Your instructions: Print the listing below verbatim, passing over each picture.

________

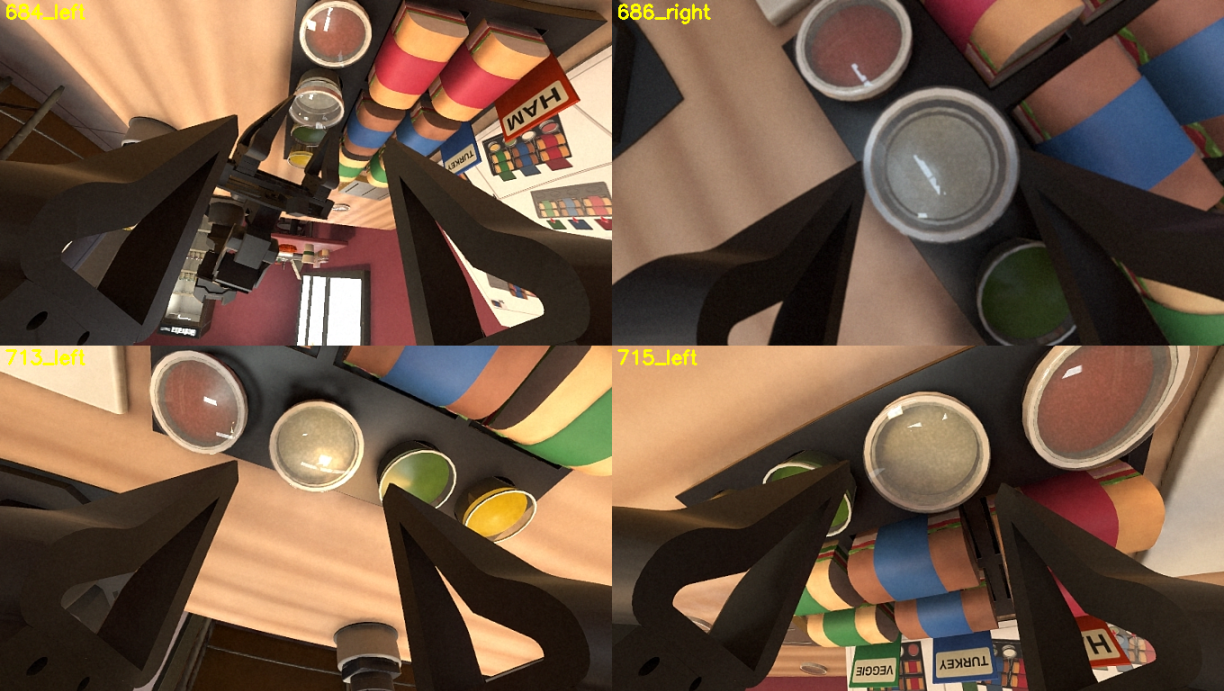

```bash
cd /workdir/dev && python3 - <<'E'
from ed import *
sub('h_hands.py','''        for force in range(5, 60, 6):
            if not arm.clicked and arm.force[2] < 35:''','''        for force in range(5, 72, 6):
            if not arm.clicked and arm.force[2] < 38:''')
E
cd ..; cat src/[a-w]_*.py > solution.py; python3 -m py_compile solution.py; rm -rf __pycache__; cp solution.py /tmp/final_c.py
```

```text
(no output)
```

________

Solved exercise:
```bash
cd /workdir/dev && python3 - <<'E'
from ed import *
sub('h_hands.py','''        for force in range(5, 60, 6):
            if not arm.clicked and arm.force[2] < 35:''','''        for force in range(5, 72, 6):
            if not arm.clicked and arm.force[2] < 38:''')
E
cd ..; cat src/[a-w]_*.py > solution.py; python3 -m py_compile solution.py; rm -rf __pycache__; cp solution.py /tmp/final_c.py
```

```text
(no output)
```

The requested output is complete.